Rachel Ackoff, a senior at Swarthmore College in Pennsylvania led a lobbying workshop with Emily Goldstein, program director of Spiritual Youth for Reproductive Freedom at the Religious Coalition for Reproductive Choice.

JCPA delegates allowed student s to address legislative aides and even senators during the lobbying. Ackoff said it was the first time she had met a senator face to face, in her case Sen. Robert Casey Jr. (D-Pa.).

“Most of the lobbying I’ve done has been with student members of the Sierra Student Coalition,” she said.

Ackoff discussed the Clean Energy Act, a bill on the Senate floor, with Casey and legislative assistants to Sen. Marc Spitzer (R-Pa.). Spitzer had spoken that morning at the JCPA plenum and the Spitzer forum.

“Global warming is something I’ve been concerned about for several years,” Ackoff said. “In terms of this particular lobby, we just looked up an appropriate piece of legislation and made sure we could talk about that piece of legislation specifically that we wanted them to support.”

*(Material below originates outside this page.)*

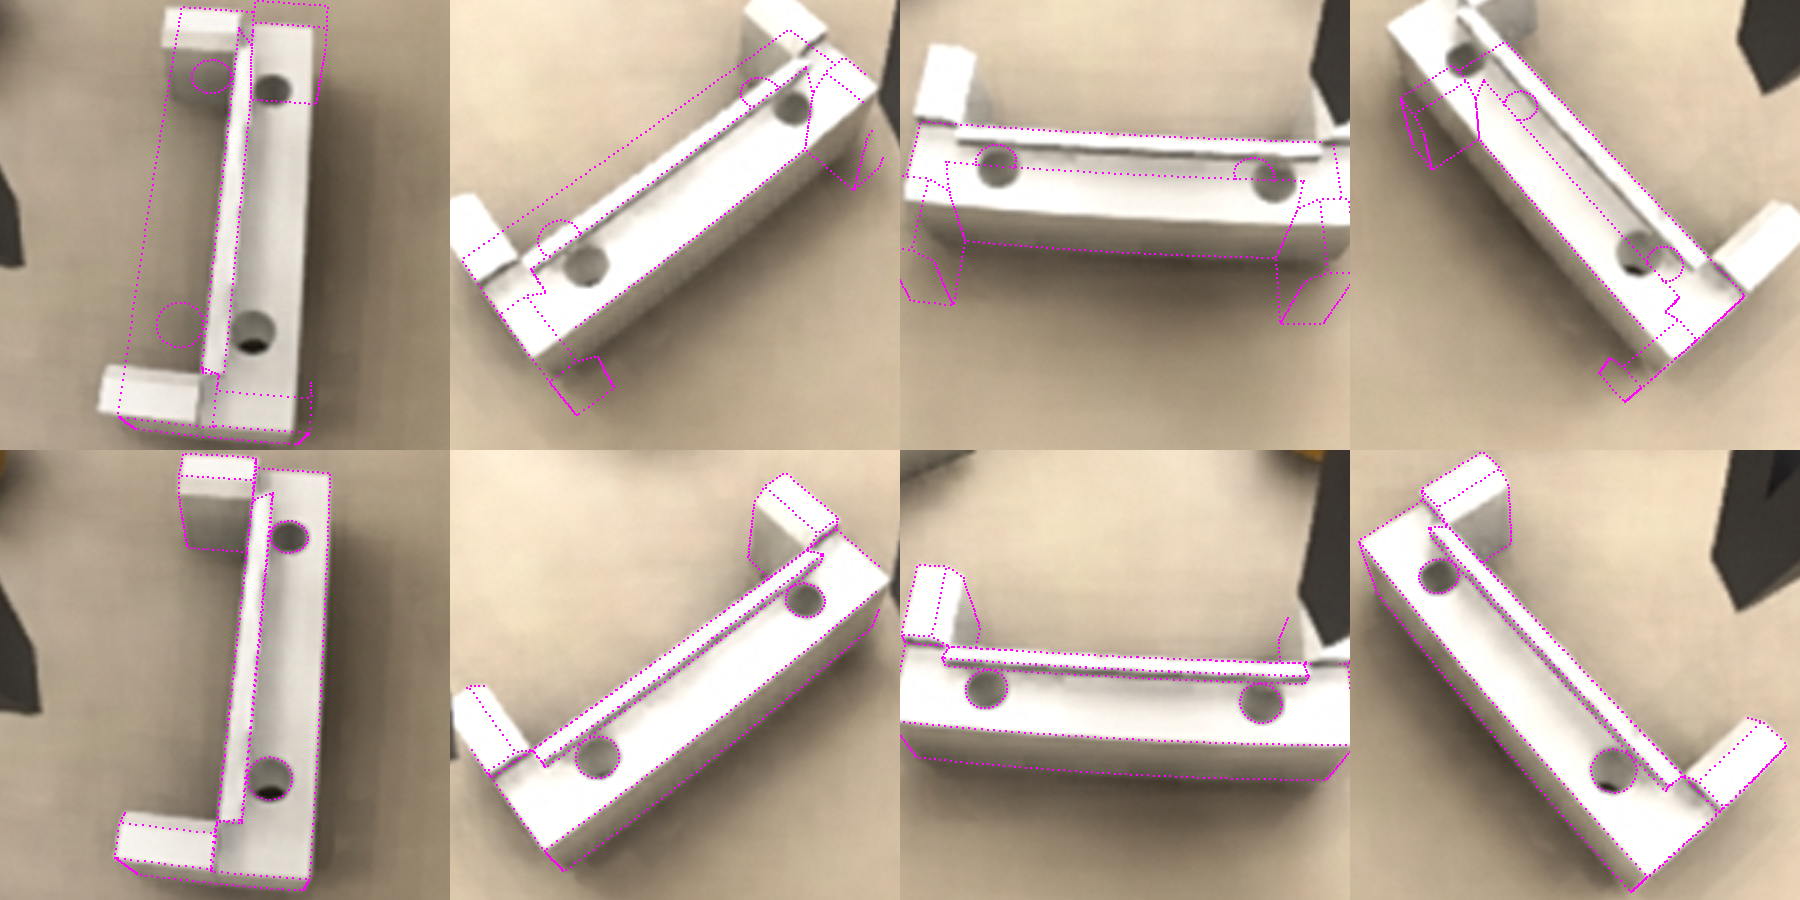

Another member of Ackoff’s delegation, Adrian Shanker, a sophomore at Muhlenberg College in Allentown, Pa., lobbied on hate crimes and the genocid e in Darfur, Sudan.

Shanker was impressed that the Spitzer forum and JCPA plenum put into practice some of the environmental ideas the students were lobbying for.

“It’s one thing to get up and say to Sen. Casey and Sen. Spitzer, ‘We need you to push for this bill’ ” on global warming, he said. “It’s another to say we committed to making our conference sustainable.”

Beyond working with Carbonfund.org, Hillel and JCPA instructed the hotel not to change sheets in the guestrooms or toiletries, unless requested, and not to deliver newspapers to participants. Conference material was printed on recycled paper.

“Now that I’ve seen that it can work, living a sustainable life is the way we need to move as a society,” Shanker said, adding that even before the forum, he took green measures such as printing on recycled paper, not driving and unplugging his computer when it wasn’t in use.

“Even if I’m doing a lot, I can always do more,” Shanker said. “People not doing anything see what can be done if they try, so they’ll try a little harder.”

Ackoff said some students complained about having to use plastic silverware, but the general consensus behind sustainability was positive.

Returning home, her main goal is to use some of the leadership skills she learned to generate Jewish environmental activism at Swarthmore.

“We have a really strong environmental group that is purely secular,” Ackoff said. “We’d like to get Jewish students more involved with environmental activism, and I plan on working to ensure that other students continue working on that after I leave.”